- 出版社/メーカー: 早川書房
- 発売日: 2011/02/25
- メディア: 雑誌
- 購入: 1人 クリック: 10回
- この商品を含むブログ (11件) を見る
『リリエンタールの末裔』(上田早夕里)。華竜の宮がまだ積ん読状態で読んでいないのだが、本短編だけを見ると、かなりストレートな異世界航空宇宙SF。
『神が手を叩くとき』(マイクル・F・フリン)。地球外文明を発見した一行が、観察を始めたが、という話で、接触するかどうか、介入するかどうか、というスタートレックの「艦隊の誓い」を思わせる困難な問題となる。それこそ、リビア的な問題とどうか変わるかなどと現実世界のことが頭に浮かぶ。
北野勇作の『カメリ、メトロで迷う』は、レプリカメがカヌレを作ろうとメトロの巣に迷い込む(?)話。フェリクス・J・パルマ『セバスティアン・ミンゴランセの七つの人生(のようなもの)』は、雨宿りしている女性に声をかけるかどうかというところで分岐していく世界を重ね合わせた奇想SF。うまく映像化できると面白くなりそう。
「ヒロシマをめざしてのそのそと」(メイムズ・モロウ)は中篇が掲載。大きな話と小さな話がごちゃごちゃと混ざりながら事態が進展していく。249ページのイラストが、まさにタブロイド。
中野善夫の連載評論は最終回。
フロドは使命を達成したら何も新しいモノを獲得できない運命だ。
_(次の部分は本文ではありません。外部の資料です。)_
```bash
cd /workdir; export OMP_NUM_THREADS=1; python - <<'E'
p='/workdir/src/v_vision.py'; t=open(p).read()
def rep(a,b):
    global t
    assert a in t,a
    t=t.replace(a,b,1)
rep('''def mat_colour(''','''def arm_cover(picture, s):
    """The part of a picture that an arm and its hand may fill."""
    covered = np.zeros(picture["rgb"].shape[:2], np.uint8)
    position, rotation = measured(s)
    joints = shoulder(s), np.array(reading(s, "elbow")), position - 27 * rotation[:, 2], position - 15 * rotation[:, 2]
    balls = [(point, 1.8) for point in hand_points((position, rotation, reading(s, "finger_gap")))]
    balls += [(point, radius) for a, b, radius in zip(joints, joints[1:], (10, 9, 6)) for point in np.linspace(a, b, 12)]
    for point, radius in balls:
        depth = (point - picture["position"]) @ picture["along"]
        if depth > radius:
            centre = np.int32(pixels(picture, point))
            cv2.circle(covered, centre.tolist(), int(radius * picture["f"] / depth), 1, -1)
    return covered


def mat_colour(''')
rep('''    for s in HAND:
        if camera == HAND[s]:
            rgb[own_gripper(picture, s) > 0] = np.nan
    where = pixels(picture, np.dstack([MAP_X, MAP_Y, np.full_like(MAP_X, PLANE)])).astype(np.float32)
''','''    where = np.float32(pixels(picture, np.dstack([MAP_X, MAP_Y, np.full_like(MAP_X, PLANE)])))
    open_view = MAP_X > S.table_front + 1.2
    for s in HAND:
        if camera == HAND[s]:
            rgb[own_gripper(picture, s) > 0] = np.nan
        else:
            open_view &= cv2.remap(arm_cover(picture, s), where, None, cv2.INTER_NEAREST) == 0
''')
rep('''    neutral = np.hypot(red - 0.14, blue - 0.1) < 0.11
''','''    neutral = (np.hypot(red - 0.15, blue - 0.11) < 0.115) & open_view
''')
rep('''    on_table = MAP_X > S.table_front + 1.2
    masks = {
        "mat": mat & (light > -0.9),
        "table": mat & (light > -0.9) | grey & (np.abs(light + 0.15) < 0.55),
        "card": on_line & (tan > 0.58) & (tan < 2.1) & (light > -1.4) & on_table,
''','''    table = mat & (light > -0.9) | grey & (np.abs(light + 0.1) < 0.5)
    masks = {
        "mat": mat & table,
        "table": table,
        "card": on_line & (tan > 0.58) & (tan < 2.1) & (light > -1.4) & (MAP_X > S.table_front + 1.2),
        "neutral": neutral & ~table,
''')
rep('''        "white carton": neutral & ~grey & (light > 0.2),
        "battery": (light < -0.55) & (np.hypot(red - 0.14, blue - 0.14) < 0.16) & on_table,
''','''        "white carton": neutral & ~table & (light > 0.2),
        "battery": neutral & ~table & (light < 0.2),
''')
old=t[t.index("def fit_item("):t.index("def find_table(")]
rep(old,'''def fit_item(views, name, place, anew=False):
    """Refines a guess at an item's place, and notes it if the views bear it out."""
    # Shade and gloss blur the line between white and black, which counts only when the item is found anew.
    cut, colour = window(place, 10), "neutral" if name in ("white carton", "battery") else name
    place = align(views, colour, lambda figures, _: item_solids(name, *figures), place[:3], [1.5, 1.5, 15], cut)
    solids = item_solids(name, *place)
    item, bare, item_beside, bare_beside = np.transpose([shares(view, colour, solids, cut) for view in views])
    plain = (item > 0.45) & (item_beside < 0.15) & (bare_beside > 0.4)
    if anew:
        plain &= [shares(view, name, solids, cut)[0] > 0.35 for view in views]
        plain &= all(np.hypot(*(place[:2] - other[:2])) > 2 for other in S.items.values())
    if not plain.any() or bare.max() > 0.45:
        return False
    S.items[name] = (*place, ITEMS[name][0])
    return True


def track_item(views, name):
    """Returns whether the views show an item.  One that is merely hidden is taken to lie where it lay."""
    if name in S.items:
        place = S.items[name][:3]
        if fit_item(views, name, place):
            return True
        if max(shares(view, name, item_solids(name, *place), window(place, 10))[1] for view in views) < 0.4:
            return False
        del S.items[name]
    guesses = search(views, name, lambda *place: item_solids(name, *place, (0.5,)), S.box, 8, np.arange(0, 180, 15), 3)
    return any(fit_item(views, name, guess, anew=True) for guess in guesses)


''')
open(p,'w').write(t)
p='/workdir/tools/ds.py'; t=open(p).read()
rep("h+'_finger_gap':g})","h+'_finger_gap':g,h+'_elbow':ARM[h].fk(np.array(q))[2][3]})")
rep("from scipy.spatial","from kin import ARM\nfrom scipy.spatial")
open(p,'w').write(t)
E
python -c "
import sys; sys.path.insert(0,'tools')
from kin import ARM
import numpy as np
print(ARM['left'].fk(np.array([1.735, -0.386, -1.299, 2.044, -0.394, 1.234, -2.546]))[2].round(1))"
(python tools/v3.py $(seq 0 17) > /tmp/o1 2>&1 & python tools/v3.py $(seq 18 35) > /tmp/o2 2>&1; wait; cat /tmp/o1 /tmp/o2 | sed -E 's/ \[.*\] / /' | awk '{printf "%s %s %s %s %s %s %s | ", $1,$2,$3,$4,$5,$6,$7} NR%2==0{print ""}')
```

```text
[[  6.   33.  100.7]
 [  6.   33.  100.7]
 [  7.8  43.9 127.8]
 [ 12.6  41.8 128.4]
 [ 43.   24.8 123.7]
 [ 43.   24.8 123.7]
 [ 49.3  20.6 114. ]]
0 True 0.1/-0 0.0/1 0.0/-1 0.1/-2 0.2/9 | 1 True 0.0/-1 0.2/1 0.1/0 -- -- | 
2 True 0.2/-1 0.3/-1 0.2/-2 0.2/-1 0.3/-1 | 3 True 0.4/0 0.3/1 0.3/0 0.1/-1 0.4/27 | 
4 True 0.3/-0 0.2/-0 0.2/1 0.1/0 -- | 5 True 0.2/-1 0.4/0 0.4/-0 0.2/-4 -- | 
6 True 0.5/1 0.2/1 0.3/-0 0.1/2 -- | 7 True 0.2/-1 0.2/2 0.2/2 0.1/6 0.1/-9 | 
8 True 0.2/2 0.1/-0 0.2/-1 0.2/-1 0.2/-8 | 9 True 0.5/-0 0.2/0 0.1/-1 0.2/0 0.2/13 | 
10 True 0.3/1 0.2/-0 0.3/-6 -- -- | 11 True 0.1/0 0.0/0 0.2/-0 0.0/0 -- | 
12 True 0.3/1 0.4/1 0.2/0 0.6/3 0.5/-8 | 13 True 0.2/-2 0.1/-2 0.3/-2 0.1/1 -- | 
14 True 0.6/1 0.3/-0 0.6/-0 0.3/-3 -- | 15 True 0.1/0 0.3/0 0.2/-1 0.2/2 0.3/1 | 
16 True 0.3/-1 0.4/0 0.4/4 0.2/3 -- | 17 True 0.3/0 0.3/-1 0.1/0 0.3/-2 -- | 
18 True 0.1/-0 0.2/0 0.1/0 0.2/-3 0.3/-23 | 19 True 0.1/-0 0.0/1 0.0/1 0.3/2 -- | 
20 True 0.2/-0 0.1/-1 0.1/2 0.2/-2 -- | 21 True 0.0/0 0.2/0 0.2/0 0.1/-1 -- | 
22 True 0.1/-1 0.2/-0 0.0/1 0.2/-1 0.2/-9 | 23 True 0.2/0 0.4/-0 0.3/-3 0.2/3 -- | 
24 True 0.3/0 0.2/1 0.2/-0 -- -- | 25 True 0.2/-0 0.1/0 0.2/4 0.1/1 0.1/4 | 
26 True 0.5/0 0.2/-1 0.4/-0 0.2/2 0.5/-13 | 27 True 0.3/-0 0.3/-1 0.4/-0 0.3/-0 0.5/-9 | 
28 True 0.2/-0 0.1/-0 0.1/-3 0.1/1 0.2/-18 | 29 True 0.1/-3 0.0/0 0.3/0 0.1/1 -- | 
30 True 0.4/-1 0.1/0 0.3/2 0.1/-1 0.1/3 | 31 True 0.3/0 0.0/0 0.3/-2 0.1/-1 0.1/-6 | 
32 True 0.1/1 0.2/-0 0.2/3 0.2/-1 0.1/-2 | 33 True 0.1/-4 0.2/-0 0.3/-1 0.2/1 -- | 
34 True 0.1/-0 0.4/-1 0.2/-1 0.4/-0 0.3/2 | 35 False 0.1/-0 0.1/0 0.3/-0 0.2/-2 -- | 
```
できるのは、世界を正しい世界に戻すというだけである。この点で『指輪物語』は極めて特異なファンタジィであると同時に、世界を正しい姿に戻そうとすることだけを目標にするという意味では極めて純粋なファンタジィらしいファンタジィである。
(中略)
ファンタジィの読者たちは、『指輪物語』を異世界ファンタジィの中核と位置づけ、神聖視しすぎてはいないか。極めて変な異世界ファンタジィであることにもっと注目すべきではないか。(p.98)
現代SF作家論シリーズ第3回は、小畑拓也氏によるハインライン論。ウォルドゥやパワードスーツを見ながら、人と機械の関わりという点でハインライン的ポストヒューマンをどう読むかという話。パワードスーツのセンサー越しの世界知覚と人間の目による世界知覚とでどちらが「真実」かというような話題も。